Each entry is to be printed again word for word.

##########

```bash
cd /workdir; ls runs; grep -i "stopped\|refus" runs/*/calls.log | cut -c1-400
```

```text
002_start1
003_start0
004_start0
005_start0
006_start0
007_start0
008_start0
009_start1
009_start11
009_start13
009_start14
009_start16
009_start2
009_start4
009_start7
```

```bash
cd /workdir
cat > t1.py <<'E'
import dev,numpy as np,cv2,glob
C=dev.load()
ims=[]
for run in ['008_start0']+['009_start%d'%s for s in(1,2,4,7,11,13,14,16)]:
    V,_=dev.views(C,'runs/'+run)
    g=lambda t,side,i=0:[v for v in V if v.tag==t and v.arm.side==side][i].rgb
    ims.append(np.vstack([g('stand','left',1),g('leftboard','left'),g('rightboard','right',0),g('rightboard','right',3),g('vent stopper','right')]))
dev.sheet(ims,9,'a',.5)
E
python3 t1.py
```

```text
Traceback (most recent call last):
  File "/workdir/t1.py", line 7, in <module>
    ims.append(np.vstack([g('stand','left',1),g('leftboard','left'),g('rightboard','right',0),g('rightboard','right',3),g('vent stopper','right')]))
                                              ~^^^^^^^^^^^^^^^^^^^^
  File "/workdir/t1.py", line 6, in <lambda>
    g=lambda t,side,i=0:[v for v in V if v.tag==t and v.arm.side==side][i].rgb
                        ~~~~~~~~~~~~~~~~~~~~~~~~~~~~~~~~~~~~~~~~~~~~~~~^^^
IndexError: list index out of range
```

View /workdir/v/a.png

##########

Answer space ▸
```bash
cd /workdir; ls runs; grep -i "stopped\|refus" runs/*/calls.log | cut -c1-400
```

```text
002_start1
003_start0
004_start0
005_start0
006_start0
007_start0
008_start0
009_start1
009_start11
009_start13
009_start14
009_start16
009_start2
009_start4
009_start7
```

```bash
cd /workdir
cat > t1.py <<'E'
import dev,numpy as np,cv2,glob
C=dev.load()
ims=[]
for run in ['008_start0']+['009_start%d'%s for s in(1,2,4,7,11,13,14,16)]:
    V,_=dev.views(C,'runs/'+run)
    g=lambda t,side,i=0:[v for v in V if v.tag==t and v.arm.side==side][i].rgb
    ims.append(np.vstack([g('stand','left',1),g('leftboard','left'),g('rightboard','right',0),g('rightboard','right',3),g('vent stopper','right')]))
dev.sheet(ims,9,'a',.5)
E
python3 t1.py
```

```text
Traceback (most recent call last):
  File "/workdir/t1.py", line 7, in <module>
    ims.append(np.vstack([g('stand','left',1),g('leftboard','left'),g('rightboard','right',0),g('rightboard','right',3),g('vent stopper','right')]))
                                              ~^^^^^^^^^^^^^^^^^^^^
  File "/workdir/t1.py", line 6, in <lambda>
    g=lambda t,side,i=0:[v for v in V if v.tag==t and v.arm.side==side][i].rgb
                        ~~~~~~~~~~~~~~~~~~~~~~~~~~~~~~~~~~~~~~~~~~~~~~~^^^
IndexError: list index out of range
```

View /workdir/v/a.png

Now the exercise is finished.